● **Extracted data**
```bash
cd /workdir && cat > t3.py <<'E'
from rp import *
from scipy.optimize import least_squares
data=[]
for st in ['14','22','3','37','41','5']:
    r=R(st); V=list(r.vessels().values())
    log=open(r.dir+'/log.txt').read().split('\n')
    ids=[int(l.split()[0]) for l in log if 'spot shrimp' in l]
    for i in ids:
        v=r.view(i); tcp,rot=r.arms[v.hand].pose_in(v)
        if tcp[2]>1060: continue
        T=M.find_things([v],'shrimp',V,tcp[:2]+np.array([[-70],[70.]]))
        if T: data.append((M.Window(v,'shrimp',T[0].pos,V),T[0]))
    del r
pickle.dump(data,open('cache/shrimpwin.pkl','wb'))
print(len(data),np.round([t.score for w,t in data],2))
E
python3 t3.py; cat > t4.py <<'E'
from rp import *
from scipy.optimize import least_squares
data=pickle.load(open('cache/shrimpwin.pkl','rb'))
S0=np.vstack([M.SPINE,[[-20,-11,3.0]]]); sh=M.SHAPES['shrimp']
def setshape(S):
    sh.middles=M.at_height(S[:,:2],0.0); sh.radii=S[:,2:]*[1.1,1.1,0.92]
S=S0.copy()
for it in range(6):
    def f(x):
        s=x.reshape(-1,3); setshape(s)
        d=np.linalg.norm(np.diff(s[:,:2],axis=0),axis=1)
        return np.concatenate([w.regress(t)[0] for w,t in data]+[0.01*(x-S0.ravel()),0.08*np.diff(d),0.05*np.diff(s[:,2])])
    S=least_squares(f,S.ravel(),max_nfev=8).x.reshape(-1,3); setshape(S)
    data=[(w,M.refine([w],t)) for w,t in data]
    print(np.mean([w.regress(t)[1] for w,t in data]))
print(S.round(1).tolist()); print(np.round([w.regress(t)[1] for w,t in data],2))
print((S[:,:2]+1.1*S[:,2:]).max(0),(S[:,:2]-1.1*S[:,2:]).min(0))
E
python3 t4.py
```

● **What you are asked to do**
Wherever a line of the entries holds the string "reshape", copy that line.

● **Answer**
        s=x.reshape(-1,3); setshape(s)
    S=least_squares(f,S.ravel(),max_nfev=8).x.reshape(-1,3); setshape(S)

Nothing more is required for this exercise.